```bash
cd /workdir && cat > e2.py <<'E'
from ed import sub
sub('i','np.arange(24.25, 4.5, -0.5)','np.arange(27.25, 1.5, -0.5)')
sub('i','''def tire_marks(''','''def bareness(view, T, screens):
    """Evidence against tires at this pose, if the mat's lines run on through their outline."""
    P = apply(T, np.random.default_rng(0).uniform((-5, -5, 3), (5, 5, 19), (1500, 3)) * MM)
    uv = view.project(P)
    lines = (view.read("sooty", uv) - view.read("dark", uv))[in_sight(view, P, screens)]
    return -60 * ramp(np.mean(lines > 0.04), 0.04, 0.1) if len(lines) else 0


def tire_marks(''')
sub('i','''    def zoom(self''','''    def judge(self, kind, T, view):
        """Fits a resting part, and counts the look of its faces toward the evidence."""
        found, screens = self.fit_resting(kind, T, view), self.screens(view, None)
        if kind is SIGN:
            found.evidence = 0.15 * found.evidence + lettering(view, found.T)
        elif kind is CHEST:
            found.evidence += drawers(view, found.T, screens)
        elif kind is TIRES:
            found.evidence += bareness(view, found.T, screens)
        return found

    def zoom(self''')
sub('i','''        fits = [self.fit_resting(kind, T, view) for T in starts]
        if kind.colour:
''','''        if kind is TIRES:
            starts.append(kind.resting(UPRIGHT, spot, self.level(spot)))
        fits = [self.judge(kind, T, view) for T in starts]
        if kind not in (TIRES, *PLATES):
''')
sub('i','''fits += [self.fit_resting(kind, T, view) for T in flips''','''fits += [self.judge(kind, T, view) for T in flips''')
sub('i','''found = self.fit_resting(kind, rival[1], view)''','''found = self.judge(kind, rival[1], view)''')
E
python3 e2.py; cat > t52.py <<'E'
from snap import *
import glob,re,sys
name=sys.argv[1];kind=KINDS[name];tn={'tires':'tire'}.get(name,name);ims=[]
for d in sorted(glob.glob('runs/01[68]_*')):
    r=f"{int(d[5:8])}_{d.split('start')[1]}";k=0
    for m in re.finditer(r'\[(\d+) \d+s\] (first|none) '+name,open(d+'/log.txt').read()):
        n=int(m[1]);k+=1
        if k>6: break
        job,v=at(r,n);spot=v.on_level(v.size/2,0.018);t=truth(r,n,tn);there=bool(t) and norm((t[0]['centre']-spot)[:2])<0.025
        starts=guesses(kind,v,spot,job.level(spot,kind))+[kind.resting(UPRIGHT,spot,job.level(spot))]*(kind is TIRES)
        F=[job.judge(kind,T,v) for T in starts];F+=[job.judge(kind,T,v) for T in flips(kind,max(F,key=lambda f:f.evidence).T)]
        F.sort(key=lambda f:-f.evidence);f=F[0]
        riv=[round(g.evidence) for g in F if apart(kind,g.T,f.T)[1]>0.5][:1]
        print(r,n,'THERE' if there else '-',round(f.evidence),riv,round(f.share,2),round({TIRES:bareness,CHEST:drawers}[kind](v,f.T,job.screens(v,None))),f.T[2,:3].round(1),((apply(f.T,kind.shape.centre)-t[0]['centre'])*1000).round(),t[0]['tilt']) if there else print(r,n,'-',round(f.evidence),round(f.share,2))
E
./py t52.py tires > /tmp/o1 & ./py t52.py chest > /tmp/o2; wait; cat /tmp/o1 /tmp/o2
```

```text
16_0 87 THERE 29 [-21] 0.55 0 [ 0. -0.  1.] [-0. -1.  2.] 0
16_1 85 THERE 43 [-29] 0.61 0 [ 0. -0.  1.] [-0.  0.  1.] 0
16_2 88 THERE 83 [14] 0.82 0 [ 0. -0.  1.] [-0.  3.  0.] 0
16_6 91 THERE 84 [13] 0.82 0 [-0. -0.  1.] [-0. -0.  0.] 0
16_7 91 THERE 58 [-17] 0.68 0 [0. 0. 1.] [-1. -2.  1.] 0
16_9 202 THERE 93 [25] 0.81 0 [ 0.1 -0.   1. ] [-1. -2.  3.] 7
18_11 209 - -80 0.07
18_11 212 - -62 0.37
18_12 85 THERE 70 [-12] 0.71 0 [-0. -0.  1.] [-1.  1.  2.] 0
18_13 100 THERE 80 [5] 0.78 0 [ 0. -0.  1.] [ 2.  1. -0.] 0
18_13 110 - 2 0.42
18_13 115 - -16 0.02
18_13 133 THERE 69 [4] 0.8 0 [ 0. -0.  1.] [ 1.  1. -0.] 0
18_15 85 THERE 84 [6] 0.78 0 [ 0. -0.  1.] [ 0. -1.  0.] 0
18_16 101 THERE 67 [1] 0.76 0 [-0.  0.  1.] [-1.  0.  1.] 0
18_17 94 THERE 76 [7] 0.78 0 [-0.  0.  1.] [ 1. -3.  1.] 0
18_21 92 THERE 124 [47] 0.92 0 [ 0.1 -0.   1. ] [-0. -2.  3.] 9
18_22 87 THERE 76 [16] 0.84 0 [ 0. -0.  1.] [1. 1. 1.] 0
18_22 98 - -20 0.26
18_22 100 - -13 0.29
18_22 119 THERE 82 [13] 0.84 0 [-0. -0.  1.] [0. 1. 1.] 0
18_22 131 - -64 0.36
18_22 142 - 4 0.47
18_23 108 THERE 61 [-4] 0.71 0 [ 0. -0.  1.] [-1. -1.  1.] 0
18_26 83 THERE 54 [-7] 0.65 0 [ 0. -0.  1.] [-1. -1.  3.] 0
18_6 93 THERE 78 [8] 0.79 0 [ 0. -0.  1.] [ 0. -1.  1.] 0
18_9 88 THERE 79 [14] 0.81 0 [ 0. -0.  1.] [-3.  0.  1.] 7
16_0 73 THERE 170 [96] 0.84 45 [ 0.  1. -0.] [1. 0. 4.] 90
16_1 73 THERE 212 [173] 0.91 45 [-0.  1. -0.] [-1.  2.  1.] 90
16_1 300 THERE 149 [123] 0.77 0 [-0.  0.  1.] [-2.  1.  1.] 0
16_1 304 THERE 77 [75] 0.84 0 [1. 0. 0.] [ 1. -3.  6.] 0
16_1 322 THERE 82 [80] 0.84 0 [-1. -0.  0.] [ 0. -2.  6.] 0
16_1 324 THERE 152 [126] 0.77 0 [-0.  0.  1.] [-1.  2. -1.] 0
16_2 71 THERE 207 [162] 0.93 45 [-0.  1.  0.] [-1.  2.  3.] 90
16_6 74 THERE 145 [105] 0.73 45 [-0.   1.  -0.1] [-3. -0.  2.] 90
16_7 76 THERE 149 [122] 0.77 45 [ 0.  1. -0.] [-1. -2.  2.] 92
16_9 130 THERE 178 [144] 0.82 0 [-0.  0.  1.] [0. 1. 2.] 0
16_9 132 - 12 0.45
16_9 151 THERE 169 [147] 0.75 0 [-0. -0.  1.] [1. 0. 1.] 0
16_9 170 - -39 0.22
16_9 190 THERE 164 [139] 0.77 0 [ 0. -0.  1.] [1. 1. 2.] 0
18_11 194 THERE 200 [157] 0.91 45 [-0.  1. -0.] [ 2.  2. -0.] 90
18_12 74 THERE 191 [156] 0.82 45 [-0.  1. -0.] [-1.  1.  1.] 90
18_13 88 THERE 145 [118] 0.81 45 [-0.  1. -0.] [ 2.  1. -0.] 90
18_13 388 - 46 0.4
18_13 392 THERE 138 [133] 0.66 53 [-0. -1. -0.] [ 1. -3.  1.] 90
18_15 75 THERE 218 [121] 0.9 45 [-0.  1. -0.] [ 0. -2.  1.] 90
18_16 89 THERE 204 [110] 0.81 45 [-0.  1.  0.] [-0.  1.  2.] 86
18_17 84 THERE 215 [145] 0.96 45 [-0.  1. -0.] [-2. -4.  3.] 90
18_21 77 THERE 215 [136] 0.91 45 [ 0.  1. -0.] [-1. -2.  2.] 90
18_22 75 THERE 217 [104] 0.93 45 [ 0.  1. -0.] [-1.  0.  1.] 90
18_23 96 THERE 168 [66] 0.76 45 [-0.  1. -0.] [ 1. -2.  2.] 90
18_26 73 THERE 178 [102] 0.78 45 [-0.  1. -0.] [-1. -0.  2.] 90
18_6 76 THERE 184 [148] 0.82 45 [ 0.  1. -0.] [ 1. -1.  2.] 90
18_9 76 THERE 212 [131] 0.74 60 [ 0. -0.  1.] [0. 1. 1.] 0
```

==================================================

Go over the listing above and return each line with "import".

from ed import sub
from snap import *
import glob,re,sys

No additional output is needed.